Arnautovic-Teamkollege Wilson Palacios absolvierte für Tottenham, Wigan und die „Potters“ bislang 147 Premier-League-Spiele. Auch Teamchef Suarez baut auf den 29-Jährigen. „Wilson ist unser Thermometer und angesichts seiner internationalen Erfahrung zweifellos einer unserer Schlüsselspieler."

Weltmeister als Motivator

Honduras leitet sich im Übrigen aus dem spanischen Wort für „Tiefe“ (hondura) ab, weil Christoph Kolumbus anno 1502 das Meer der Küste als nicht gerade seicht befand. Ob dies auch für den 23-Mann-Kader der Fußball-Nationalmannschaft gilt, darf bezweifelt werden.

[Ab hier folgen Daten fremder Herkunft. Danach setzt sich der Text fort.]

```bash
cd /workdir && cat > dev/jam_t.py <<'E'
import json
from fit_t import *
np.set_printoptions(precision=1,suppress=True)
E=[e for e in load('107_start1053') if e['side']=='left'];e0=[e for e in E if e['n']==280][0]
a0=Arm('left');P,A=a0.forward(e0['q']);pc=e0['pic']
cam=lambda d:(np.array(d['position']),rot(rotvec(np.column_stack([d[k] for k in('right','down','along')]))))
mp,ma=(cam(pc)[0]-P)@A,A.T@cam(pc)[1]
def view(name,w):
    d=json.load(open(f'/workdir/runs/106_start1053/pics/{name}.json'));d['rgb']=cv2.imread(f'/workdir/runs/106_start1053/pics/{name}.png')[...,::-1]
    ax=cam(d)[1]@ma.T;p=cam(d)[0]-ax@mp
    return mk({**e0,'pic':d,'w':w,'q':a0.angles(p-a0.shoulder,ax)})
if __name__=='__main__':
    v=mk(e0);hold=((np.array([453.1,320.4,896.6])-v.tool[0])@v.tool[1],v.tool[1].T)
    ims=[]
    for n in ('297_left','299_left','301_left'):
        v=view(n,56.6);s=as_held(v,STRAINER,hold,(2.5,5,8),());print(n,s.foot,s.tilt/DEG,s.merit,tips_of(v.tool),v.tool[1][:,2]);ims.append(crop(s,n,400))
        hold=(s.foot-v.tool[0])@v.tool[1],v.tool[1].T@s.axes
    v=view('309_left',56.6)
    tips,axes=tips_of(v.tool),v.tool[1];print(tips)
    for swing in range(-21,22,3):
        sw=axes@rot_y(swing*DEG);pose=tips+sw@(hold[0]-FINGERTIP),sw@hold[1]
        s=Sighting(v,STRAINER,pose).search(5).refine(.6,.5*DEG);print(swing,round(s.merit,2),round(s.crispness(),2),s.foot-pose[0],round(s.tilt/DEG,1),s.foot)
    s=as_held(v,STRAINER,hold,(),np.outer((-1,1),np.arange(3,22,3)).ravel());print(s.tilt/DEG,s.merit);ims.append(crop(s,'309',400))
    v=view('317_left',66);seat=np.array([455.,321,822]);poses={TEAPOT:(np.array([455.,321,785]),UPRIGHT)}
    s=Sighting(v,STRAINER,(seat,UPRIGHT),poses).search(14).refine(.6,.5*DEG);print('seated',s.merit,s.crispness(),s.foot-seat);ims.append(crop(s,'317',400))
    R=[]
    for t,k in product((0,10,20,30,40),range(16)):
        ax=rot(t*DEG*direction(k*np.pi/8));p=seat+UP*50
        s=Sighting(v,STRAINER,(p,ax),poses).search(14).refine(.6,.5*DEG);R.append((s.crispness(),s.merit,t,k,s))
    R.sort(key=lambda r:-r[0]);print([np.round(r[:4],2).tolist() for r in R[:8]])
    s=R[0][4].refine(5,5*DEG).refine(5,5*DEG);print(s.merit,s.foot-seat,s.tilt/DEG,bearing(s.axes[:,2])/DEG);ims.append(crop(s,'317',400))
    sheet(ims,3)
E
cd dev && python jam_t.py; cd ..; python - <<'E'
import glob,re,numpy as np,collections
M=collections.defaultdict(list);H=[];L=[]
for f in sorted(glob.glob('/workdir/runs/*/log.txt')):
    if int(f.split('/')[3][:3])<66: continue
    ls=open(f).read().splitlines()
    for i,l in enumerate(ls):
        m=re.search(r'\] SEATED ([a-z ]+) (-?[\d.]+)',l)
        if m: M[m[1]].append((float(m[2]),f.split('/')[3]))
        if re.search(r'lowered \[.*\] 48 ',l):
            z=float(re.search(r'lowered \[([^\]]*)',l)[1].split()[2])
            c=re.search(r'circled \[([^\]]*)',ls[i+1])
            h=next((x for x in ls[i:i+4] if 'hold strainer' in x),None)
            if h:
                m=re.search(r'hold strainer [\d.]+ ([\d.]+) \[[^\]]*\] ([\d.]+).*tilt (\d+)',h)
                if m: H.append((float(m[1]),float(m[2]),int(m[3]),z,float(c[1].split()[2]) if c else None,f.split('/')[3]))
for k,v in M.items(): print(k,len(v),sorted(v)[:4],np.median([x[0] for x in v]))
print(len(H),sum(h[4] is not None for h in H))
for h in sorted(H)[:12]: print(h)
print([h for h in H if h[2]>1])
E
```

Das Team ist zwar mit emsigen Arbeitern der Marke Palacios oder Figueroa gespickt, insgesamt aber wohl nicht tief genug besetzt. Verletzungen, Sperren oder Auswechslungen während des Spiels könnten die Qualität der Suarez-Elf schnell sinken lassen. Außerdem fehlt der absolute Star, der eine Partie entscheiden könnte.

Dennoch dürfen sich besonders Frankreich und die Schweiz nicht wundern, wenn ihnen „La H“ kräftig in die Suppe spuckt und ins Achtelfinale einzieht. Zu Motivationszwecken engagierte Suarez deshalb den argentinischen Ex-Weltmeister Jorge Valdano. Der Sieg-Torschütze aus dem Endspiel 1986 soll das Team mit Vorträgen auf das Turnier vorbereiten.

Auch ohne Valdanos Expertise ist Honduras allemal dafür gut, einen der Favoriten hinter sich zu lassen. Frag nach bei Mexiko.